Nasucha dkk (2009:13) menyatakan bahwa bahasa formal mempunyai


ciri-ciri berikut.

1. Menggunakan unsur gramatikal secara ekspisit dan konsisten

2. Menggunakan imbuhan secara lengkap

3. Menggunakan kata ganti resmi

4. Menggunakan kata baku

5. Menggunakan EYD

6. Menghindari unsur kedaerahan (dialek).

Membaca dan memahami keenam ciri-ciri bahasa resmi di atas, bisa


disimpulkan bahwa bahasa formal tersusun secara sistematis dan resmi. Dan,
mengutip pendapat Kridalaksana (2008) bahwa fungsi bahasa yang menuntut
penggunaan ragam bahasa, antara lain (1) komunikasi resmi, (2) wacana teknis,
(3) pembicaraan di depan umum, dan (4) pembicaraan dengan orang yang
dihormati. Misalnya, ketika berdialog dengan atasan atau pimpinan, berbicara
dengan guru, atau berbicara dengan orang yang baru kita kenal. Berbeda halnya
dengan ragam bahasa Indonesia nonformal, Pamungkas (2012:35) juga
menjelaskan bahwa ragam bahasa Indonesia nonformal mempunyai pengertian
sebagai ragam bahasa yang digunakan dalam situasi nonformal (tidak resmi).
Ragam bahasa nonformal biasanya cenderung digunakan dalam situasi santai dan
penuh keakraban.
Adapun bahasa Indonesia nonformal mempunyai sifat yang khas berikut.

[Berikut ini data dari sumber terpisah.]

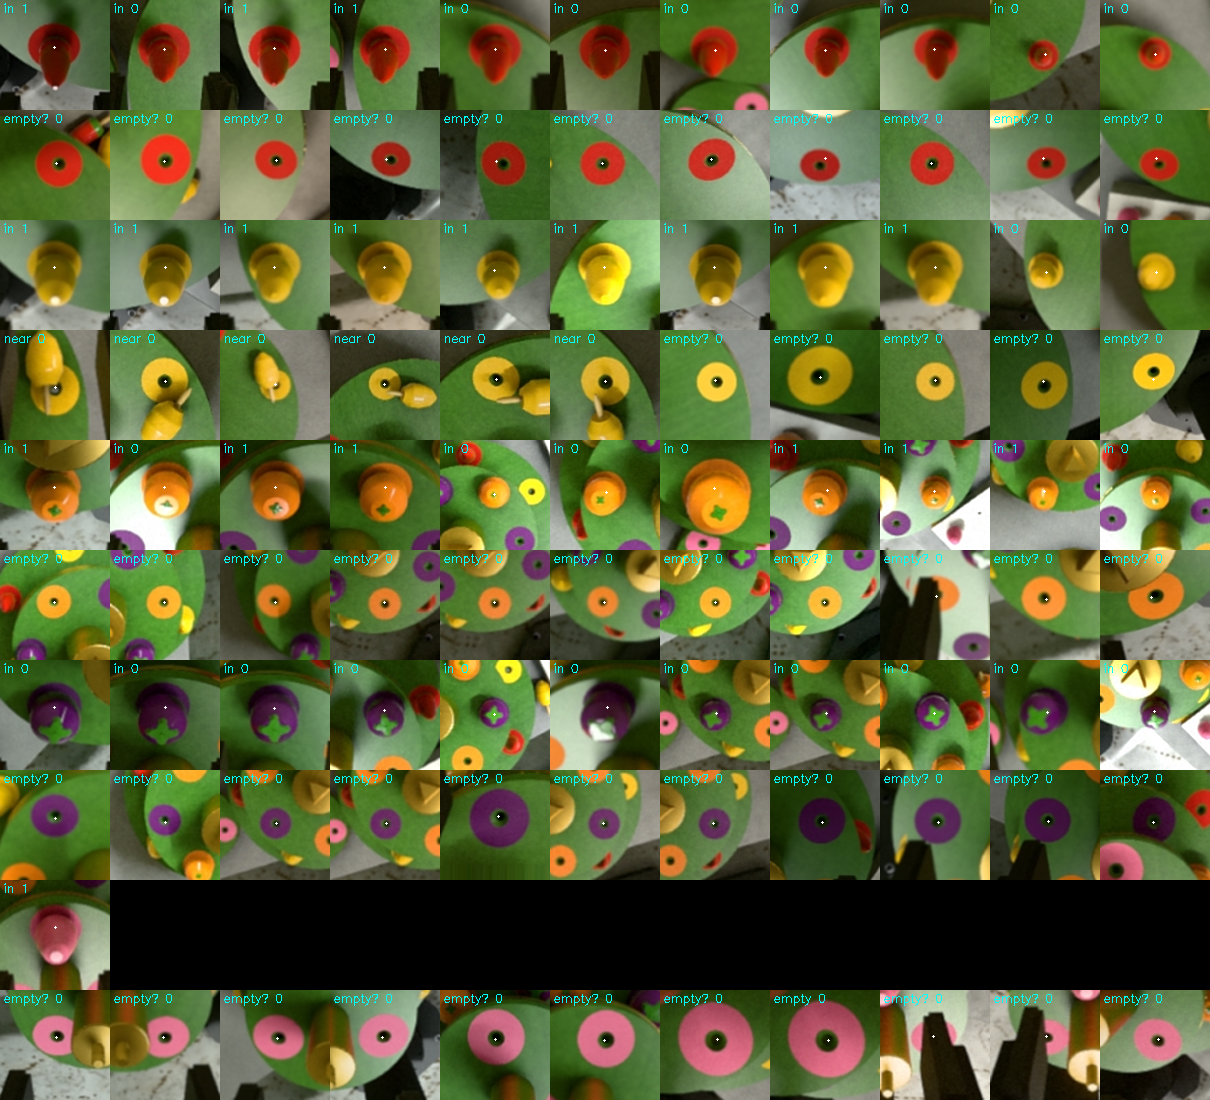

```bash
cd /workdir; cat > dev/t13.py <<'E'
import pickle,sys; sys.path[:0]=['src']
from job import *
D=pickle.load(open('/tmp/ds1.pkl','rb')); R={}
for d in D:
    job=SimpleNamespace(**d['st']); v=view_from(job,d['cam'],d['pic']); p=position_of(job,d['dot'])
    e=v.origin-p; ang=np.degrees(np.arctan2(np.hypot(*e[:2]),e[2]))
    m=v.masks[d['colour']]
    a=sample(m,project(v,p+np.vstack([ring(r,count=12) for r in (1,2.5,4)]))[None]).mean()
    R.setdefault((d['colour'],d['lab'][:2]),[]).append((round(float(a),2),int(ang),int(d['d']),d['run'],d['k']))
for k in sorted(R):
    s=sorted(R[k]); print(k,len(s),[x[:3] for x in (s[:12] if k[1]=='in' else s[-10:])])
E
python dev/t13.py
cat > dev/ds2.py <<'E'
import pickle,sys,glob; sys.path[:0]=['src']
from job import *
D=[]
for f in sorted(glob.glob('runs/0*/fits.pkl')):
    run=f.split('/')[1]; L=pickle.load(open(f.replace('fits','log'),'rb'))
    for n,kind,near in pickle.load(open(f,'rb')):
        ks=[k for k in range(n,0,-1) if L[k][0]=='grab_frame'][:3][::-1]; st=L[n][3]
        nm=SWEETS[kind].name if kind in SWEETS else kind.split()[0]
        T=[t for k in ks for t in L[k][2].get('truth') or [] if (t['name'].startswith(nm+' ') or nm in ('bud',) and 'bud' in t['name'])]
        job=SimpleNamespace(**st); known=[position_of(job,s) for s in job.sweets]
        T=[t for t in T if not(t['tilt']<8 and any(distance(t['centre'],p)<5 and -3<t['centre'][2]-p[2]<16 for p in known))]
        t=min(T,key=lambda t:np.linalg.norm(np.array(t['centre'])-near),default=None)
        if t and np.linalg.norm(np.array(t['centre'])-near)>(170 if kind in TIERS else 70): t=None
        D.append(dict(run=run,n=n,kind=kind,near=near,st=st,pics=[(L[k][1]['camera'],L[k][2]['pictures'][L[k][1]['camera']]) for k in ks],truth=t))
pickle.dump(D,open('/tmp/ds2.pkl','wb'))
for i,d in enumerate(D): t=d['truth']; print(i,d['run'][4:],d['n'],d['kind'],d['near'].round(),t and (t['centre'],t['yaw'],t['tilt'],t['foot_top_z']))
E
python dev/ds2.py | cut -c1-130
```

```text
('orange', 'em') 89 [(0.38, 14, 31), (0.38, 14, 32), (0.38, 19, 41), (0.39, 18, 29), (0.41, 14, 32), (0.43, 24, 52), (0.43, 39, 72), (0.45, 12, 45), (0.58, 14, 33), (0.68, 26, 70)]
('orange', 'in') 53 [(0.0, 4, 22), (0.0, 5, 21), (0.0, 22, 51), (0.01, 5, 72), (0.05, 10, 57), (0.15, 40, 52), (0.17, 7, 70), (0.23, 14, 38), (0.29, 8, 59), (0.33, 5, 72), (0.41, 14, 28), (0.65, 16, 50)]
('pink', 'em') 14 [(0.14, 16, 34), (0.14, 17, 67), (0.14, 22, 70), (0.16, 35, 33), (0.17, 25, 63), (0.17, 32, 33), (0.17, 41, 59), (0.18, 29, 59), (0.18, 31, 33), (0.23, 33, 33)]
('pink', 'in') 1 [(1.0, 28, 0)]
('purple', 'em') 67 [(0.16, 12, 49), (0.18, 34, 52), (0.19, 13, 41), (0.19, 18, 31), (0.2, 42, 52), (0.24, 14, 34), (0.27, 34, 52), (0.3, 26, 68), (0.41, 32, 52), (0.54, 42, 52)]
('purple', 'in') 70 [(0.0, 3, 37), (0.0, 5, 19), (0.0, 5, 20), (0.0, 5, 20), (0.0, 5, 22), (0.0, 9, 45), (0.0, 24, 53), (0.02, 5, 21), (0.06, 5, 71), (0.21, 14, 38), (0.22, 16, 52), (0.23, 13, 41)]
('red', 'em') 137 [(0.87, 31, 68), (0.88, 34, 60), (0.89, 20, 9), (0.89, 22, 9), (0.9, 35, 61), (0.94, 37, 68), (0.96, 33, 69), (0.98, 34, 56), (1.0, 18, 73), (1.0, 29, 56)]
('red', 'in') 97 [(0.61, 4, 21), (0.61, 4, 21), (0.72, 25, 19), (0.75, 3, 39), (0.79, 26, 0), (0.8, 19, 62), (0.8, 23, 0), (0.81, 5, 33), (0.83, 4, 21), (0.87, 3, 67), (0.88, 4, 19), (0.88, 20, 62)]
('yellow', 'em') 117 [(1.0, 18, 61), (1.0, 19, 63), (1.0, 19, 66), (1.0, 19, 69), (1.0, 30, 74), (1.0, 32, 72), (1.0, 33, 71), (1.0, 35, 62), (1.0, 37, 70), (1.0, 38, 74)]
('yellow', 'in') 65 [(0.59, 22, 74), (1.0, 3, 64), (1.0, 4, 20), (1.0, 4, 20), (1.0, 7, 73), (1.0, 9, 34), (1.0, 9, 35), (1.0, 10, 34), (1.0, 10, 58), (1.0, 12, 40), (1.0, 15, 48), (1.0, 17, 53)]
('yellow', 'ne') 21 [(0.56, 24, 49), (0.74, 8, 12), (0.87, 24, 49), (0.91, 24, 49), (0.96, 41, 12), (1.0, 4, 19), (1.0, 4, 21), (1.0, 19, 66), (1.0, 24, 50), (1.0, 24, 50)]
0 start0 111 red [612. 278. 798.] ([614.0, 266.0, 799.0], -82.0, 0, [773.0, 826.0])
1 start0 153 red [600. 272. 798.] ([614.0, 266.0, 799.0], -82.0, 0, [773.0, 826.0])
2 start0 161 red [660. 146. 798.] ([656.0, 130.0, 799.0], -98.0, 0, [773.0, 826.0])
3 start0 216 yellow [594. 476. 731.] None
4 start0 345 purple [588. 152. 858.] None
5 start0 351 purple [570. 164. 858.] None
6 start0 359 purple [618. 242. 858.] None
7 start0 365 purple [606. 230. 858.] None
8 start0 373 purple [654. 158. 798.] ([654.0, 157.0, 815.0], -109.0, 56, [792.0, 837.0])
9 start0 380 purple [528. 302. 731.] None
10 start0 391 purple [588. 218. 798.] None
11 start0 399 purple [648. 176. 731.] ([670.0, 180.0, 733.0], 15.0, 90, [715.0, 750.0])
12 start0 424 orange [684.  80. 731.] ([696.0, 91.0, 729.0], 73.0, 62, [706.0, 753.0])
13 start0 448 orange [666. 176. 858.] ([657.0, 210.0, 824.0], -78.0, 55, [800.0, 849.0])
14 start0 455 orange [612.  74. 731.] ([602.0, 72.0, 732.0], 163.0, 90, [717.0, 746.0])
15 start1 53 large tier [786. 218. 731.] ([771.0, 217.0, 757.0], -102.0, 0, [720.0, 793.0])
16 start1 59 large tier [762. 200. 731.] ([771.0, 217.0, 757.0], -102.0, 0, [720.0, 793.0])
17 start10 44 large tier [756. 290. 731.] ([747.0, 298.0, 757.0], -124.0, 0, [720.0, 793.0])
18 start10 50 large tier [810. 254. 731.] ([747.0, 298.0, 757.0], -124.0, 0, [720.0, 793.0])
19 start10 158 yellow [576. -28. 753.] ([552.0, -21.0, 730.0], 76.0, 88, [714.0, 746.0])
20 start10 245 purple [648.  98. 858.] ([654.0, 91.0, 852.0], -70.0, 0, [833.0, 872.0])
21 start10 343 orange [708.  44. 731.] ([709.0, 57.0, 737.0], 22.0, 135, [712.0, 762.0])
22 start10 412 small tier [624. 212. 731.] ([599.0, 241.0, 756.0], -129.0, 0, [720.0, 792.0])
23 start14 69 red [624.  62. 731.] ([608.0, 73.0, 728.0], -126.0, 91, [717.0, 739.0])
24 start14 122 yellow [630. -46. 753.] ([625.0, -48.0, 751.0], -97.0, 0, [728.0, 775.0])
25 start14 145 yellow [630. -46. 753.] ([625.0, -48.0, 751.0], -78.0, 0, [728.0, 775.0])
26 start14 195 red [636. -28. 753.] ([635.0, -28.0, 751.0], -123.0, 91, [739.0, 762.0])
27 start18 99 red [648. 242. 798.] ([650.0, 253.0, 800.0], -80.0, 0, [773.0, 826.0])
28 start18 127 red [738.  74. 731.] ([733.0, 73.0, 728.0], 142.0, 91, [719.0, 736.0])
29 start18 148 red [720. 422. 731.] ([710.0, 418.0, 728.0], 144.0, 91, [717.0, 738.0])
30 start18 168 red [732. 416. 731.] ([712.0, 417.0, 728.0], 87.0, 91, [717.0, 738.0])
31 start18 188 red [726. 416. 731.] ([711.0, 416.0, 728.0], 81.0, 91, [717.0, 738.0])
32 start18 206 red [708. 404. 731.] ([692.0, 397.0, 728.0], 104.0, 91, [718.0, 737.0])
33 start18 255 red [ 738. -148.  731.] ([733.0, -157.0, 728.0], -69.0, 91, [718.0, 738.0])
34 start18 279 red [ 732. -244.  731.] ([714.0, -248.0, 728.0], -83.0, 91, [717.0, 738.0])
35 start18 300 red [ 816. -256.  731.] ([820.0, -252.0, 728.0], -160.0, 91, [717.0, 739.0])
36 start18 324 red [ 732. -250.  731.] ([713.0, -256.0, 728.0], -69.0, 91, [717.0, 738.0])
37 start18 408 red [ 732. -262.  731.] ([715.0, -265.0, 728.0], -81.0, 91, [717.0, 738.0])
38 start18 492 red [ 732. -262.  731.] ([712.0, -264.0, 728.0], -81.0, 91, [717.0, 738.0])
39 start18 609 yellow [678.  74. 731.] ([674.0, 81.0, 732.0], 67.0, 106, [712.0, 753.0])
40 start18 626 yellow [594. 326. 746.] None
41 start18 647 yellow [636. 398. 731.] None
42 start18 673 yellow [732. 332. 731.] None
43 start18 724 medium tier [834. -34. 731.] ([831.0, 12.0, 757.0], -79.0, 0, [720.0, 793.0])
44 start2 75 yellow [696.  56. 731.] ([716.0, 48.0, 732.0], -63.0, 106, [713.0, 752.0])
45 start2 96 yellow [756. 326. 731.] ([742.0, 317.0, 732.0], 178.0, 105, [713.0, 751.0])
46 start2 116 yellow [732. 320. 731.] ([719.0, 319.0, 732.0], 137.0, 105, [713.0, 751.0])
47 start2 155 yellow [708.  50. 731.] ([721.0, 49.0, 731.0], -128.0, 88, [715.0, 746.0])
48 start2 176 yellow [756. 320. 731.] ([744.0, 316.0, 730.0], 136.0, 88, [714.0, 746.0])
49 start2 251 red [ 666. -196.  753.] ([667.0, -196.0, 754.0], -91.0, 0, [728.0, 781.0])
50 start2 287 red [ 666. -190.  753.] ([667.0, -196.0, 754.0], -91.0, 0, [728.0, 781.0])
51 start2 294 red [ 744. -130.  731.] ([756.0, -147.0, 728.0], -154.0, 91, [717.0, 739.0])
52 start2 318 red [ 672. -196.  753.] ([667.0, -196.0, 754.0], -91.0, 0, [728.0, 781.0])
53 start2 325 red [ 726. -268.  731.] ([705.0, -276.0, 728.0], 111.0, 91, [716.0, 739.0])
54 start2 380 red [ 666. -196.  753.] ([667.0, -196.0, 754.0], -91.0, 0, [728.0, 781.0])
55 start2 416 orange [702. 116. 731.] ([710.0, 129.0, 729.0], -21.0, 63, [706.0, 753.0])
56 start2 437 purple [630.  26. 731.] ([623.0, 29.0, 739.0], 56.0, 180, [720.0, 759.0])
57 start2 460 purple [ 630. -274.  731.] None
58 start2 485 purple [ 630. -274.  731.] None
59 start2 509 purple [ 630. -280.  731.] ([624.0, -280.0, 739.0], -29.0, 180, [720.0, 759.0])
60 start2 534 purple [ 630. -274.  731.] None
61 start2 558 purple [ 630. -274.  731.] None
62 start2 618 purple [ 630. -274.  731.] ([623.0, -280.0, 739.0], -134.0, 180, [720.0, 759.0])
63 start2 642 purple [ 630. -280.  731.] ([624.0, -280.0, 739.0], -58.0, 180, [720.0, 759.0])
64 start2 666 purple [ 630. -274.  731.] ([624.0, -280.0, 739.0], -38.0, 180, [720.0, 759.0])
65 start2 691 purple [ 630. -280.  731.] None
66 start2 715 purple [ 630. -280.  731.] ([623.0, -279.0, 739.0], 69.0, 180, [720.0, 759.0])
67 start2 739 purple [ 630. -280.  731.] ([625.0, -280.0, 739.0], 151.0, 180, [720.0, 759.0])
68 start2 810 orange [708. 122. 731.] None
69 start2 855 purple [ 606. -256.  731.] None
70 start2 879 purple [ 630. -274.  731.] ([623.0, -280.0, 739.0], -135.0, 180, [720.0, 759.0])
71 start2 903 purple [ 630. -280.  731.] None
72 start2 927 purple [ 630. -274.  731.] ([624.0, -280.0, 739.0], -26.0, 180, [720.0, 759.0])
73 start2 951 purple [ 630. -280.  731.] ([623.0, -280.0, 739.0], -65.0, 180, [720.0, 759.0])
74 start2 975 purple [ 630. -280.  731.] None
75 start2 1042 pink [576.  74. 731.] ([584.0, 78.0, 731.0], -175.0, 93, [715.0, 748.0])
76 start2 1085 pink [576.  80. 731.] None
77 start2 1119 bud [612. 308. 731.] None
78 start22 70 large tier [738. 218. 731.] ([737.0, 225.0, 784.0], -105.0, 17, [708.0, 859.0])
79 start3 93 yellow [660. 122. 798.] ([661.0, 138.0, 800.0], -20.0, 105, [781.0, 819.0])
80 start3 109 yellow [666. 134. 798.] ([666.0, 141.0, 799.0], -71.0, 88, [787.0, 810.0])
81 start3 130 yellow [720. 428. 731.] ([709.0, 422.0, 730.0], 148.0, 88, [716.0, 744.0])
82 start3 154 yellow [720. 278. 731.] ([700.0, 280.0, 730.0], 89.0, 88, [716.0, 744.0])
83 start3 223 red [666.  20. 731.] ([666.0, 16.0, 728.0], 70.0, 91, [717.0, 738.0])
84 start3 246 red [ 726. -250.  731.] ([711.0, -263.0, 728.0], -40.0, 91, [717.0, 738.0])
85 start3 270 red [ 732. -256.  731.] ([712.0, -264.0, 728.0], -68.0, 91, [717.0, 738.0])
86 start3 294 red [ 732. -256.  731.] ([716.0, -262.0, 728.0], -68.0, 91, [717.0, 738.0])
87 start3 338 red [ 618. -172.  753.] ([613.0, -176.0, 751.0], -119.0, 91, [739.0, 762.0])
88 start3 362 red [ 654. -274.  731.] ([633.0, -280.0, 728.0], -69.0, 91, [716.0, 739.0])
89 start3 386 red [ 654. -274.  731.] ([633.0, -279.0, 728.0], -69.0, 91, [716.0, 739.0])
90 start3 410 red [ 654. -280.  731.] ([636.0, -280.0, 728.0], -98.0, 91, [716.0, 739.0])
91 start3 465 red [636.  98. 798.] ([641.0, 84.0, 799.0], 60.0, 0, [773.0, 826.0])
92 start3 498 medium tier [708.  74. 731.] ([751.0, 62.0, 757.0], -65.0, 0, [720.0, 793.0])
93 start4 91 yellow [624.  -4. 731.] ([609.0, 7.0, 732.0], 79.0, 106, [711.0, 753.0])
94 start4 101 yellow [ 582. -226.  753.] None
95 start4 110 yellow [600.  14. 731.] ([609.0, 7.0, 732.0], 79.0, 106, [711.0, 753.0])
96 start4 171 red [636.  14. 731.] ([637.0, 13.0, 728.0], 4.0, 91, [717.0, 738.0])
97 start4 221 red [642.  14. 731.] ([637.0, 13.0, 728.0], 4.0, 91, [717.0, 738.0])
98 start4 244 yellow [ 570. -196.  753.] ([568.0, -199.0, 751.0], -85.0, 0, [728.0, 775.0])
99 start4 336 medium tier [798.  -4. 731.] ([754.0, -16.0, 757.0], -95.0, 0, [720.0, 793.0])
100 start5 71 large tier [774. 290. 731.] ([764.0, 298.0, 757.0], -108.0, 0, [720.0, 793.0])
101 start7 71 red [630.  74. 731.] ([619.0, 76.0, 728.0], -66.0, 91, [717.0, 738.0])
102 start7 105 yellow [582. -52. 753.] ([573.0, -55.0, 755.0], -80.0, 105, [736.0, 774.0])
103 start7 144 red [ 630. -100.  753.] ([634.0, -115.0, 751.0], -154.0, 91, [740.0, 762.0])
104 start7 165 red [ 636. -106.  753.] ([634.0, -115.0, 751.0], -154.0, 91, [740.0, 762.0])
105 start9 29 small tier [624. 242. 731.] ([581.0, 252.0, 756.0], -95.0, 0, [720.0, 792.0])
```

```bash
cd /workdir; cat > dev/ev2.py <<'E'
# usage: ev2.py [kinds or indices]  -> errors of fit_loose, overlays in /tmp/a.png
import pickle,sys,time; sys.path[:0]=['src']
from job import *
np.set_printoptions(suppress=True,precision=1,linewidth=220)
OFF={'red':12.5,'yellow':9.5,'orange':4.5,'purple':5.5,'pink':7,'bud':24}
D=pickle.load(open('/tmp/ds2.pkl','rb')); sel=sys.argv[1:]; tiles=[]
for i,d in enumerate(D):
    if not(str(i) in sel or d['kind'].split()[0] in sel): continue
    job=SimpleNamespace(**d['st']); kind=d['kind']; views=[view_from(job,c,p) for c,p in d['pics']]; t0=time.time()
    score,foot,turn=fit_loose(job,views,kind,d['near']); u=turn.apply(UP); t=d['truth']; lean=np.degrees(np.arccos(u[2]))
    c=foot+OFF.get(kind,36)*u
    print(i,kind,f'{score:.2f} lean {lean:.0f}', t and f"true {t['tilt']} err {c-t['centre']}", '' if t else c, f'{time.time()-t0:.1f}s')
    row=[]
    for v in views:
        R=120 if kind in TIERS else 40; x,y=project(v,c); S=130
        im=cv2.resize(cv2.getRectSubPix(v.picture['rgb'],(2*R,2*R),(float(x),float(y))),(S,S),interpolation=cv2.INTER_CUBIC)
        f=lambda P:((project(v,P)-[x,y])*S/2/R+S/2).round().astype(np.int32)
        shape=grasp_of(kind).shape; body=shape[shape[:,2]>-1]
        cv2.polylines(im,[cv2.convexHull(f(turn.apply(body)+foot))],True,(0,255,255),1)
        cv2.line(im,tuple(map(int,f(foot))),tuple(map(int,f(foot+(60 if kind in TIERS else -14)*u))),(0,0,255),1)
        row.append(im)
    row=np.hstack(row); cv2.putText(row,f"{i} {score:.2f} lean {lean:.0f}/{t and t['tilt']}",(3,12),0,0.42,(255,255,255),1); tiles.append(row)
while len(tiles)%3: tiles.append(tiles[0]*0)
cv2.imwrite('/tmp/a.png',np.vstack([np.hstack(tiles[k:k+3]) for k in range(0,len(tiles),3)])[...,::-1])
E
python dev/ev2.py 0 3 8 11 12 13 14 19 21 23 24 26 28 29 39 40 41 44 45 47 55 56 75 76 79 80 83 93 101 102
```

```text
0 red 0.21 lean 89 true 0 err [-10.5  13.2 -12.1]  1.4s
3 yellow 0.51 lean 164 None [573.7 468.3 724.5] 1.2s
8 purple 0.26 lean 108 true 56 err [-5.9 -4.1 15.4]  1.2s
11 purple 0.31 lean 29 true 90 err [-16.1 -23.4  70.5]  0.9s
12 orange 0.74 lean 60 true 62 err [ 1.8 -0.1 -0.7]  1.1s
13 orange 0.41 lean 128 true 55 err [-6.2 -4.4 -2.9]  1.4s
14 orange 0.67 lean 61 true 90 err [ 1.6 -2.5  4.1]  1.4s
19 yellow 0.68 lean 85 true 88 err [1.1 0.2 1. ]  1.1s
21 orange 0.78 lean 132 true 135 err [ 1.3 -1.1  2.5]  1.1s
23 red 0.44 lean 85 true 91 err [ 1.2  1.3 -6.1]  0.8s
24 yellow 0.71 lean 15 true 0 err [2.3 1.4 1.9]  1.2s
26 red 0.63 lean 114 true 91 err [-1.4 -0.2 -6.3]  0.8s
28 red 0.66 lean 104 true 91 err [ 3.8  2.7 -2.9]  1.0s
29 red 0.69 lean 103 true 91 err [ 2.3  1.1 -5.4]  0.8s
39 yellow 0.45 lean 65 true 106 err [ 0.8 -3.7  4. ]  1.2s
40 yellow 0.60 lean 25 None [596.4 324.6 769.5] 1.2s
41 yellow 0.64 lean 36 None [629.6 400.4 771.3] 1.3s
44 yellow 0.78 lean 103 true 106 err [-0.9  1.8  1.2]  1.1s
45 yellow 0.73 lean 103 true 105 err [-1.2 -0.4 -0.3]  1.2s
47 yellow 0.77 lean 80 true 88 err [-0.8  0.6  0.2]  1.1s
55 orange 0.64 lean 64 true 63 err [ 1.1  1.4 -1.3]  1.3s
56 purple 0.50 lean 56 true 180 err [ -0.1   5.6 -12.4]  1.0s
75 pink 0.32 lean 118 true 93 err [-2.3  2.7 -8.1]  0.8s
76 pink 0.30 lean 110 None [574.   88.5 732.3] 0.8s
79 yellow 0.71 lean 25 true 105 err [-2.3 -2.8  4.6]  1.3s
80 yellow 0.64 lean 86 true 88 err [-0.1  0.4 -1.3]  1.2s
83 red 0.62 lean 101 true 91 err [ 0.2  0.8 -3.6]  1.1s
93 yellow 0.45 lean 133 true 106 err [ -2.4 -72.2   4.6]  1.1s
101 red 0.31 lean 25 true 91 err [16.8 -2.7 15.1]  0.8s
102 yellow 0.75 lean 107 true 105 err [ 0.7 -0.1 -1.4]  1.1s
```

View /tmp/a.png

1. Kalimat-kalimat yang digunakan adalah kalimat-kalimat sederhana


(kalimat yang tidak lengkap), yang tidak berpatok pada aturan gramatikal
atau struktur kalimat. Dengan demikian, kalimat yang tersusun tidak harus
berpola SP, SPO, SPOK, dan seterusnya. Contoh kalimat nonformal dalam
sehari-hari yang sering kita gunakan adalah “Sudah makan?”. Struktur
kalimat hanya terdiri atas predikat saja. Dan, bisa dipastikan makna di
dalam sebuah teks sudah bisa dipahami seutuhnya
2. Subjek jarang dimunculkan. Misalnya, “Mau ke mana?”
3. Kalimat pertanyaan seperti di atas berdasarkan aturan ragam bahasa formal
(baku) seharusnya diawali dengan kata subjek. Namun demikian, subjek di
atas dihilangkan karena orang yang diajak berbicara dianggap sudah
mengetahui siapa yang dimaksudkan oleh pembicara
4. Menggunakan kata-kata yang lazim dipakai sehari-hari (kata-kata atau
diksi ragam nonformal). Misalnya, “Ia bilang kalau mau ke Wonokromo”.
Kata ‘bilang’ dan ‘mau’ merupakan bentuk kata yang tidak lazim dipakai
dalam bahasa formal (resmi atau baku), tetapi sangat lazim sering
digunakan dalam bahasa nonformal.

Dari beberapa sifat-sifat khas bahasa nonformal di atas, bisa disumpulkan


bahwa prinsip yang paling mendasari pemakaian bahasa nonformal adalah “mana
suka atau bebas”, dengan dasar antara pemakai bahasa (antara komunikator dan
komunikan) sama-sama tahu maksud atau makna di dalam penggunaan bahasa.
Sehingga, proses terjadinya komunikasi antarbahasa berjalan lancar. Contoh lain
dari penggunaan bahasa Indonesia nonformal adalah bahasa gaul yang sering
digunakan oleh kalangan remaja. Berdasarkan fungsinya, Pateda (1984:70)
mengemukakan bahwa bahasa gaul memiliki persamaan dengan bentuk-bentuk
slang, jargon, dan prokem. Fungsi bahasa slang dan prokem digunakan untuk
merahasiakan sesuatu kepada kelompok lain. Sedangkan, jargon disebut sebagai
kosakata khusus yang dipergunakan di bidang kehidupan (lingkungan tertentu).
Dengan demikian, bahasa menjadi nonformal, karena bersifat merahasiakan dan
menjadi kesan yang susah untuk dipahami.